Importing fresh products into the UK has become increasingly complicated over the past few years. New customs formalities, plant passports, and an expanding amount of paperwork have resulted in delays and additional costs. The Quality Control Bureau (KCB) and Naktuinbouw have been inspecting exports since January 31, while import inspections in the UK will start from April 30.

Challenges abound. Our colleagues of spoke with several Dutch exporters, all of whom have their reservations. "For instance, you might be stopped and asked if a grower has a certain certificate. You call them, and they say 'yes,' but it turns out the regulatory bodies haven't received it yet.

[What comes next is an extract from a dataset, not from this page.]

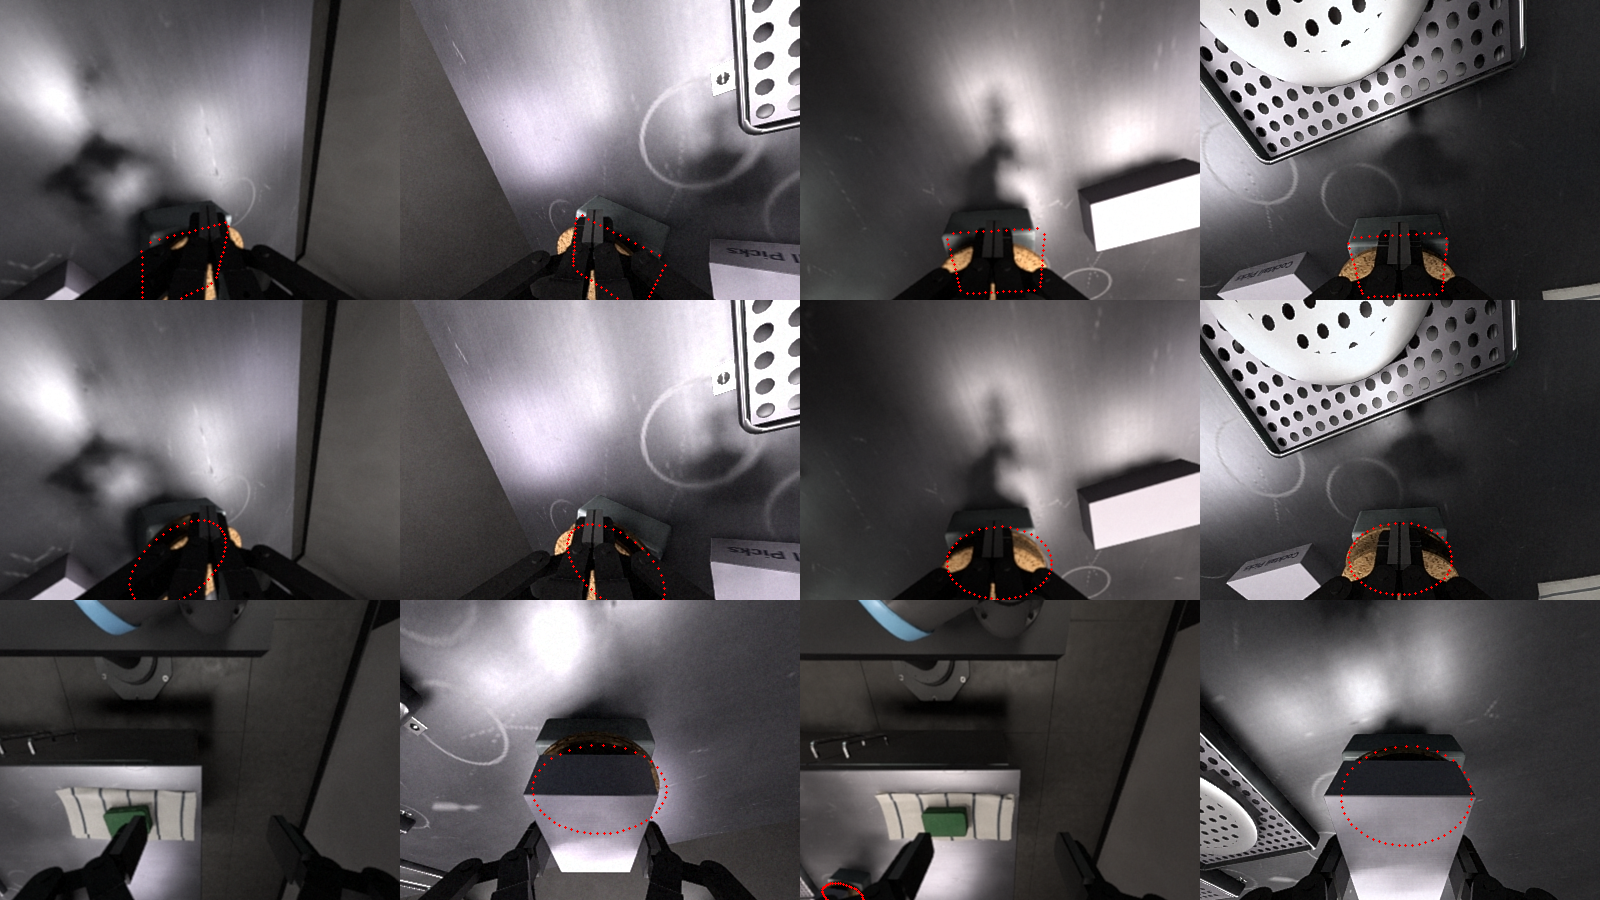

Or consider plant passports: for a specific product from a certain region, it's necessary, but not for the same product from a nearby area. Yet, those shipments often go in the same truck, what's the point of that? Or this: I depend on what customers buy in my webshop. Some items are with us for a while but think about plants at trade nurseries. A phytosanitary certificate is only valid for two weeks. How do we solve this?"

Freshness at stake
Plants are more complicated than flowers, as Daan van der Knaap from Dutch Quality Flowers knows. Nonetheless, this flower line hauler also has to deal with a lot of extra paperwork and worries about physical inspections. "It's certain that this will take extra time, but we don't know exactly what to expect. Will they check a bunch or unload the truck, how long does an inspection take, how severe will the checks be? If the delays become significant, we might have to pre-purchase, which would affect freshness."

The developments over the past few years have made transportation more expensive, but the flowers themselves have also become pricier. The question is always what can and cannot be passed on to customers. "One solution is to find more customers. We do this by driving up with our trucks. Florists often have a soft spot for this, seeing a full cart of beautiful goods in front of them does more than a sleek webshop."

Where to inspect?
Andre van Duijn from Flowerline recognizes these developments and has, therefore, completely stopped transporting plants across the Channel. He also says he's doing less with flowers, mainly because of all the uncertainties and the paperwork involved. "I don't know where the inspections will take place, although we do have to indicate where the flowers will enter," he says. This applies to both shipments by boat or truck, as well as the flowers he directly imports from Colombia to England. "The fact remains that inspections cost money and that trade doesn't get any cheaper."